石井運輸省観光部長 当面、外客誘致促進法関連の各種施策の中で、ウェルカムカードや共通乗車船券の導入、特定施設に対する税制特例等の低廉化のための施策を展開しています。わが国の観光地の国際競争力の問題に関しては、インバウンドとアウトパウンドの比較、そして、国内旅行と海外旅行の同一市場化といった中で、観光地の魅力を相対的に高めていく必要があり、その一つの有力な柱がコストだと思います。

石月議長 海外と国内との競争といいますけれども、問題は日本の観光魅力をどう高めるかが大事ではないか。今、日本のホテルの方がロンドンやパリよりむしろ安いのではないでしょうか。ですからホスピタリティの面での頑張りが必要であると考えます。

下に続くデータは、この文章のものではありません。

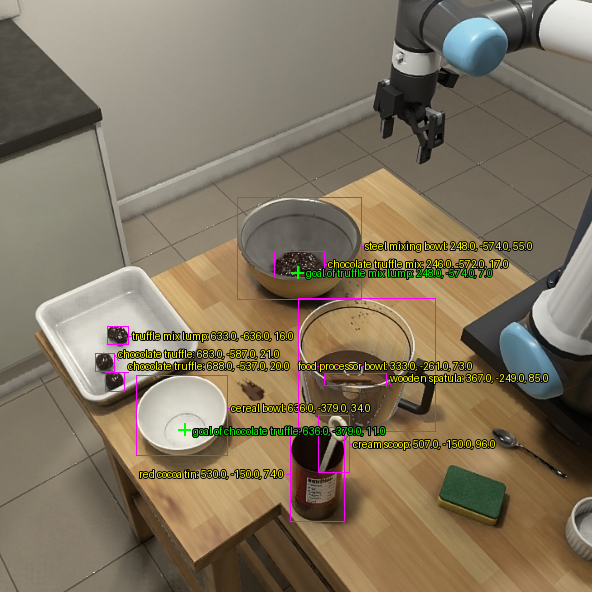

秋田委員 新たな展開方針という立派なものを作成していただきましたが、今や言葉や文章というより実行の段階にきたのではないか。やってみて、不具合な点があれば、必要に応じて手を入れていけばよいと思います。ウェルカムプランの中に関東、関西が結節点になるという記述がありますが、東京としても大いに外客誘致に努力する必要があります。TAPに関しては、非常に大きな役割を果してきたと思いますので、引き続き一丸となって進めていくべきと思います。

舩山委員 新しい展開方針の中で、特に情報提供のシステム化を重点項目に加えていただきたい。国内旅行、海外旅行の問題が何かを絞っていきますと、第1は価格の問題。第2はライフスタイルが変わり、従来の1泊2日型の宿泊サービスのシステム変更が必要であり、例えば、泊食分離、連泊者に対する割引等の工夫をしています。第3は、国内旅行の持っている魅力をもう一度きちんと発掘する必要性がある。伝統芸能あるいは文化など色々なものを再発掘して商品化するほか、中長期滞在型の観光地づくりにモデルチェンジすべきだと思います。実は各地域には素晴らしい観光資源がたくさんありますが、お客さんに伝えるのがお粗末で、沢山ありすぎて、うまく選択できていない。海外に比べ国内旅行の情報提供の方法がシステマチックになっていないという面があり、そういう意味で情報提供のシステムを考え直す必要がある。インターネットでも色々な県の観光情報がありますが、もう少し旬の情報を出すべきではないか。例えば富山県のホタルイカの情報は非常にくわしく、見どころの場所を示す地図まで載っています。それから歴史街道というのがありますが、このやり方はいいですね。やはり息長く広域で取り組むことが必要です。

最後に、せっかくこういうTAPの会議を行うわけですから、できれば1年とか2年前に開催内容を知らせていただき、JRや航空会社と連携して、具体的にアクションが起こせたらと思います。

桑田岐阜県副知事 今後の展開方針についてよくまとめてあり、TAPの効果が出ていることが分かります。私ども岐阜県は7つの県に囲まれており、それぞれが競争することも大事ですが、一方で共通のものを連携しながら、広域的に行う考え方も求められています。また、情報の問題ですが、県民情報ネットワークを立ち上げました。特にこれからは外国との関係が重要で、いわゆる海外直結の時代が来たと思います。国内旅行より海外旅行の方が手軽に行けるということで、週末を海外で過ごすという時代になっています。海外へもっと情報を提供し、メニューを作り宣伝を行うこともやってみようと思うわけです。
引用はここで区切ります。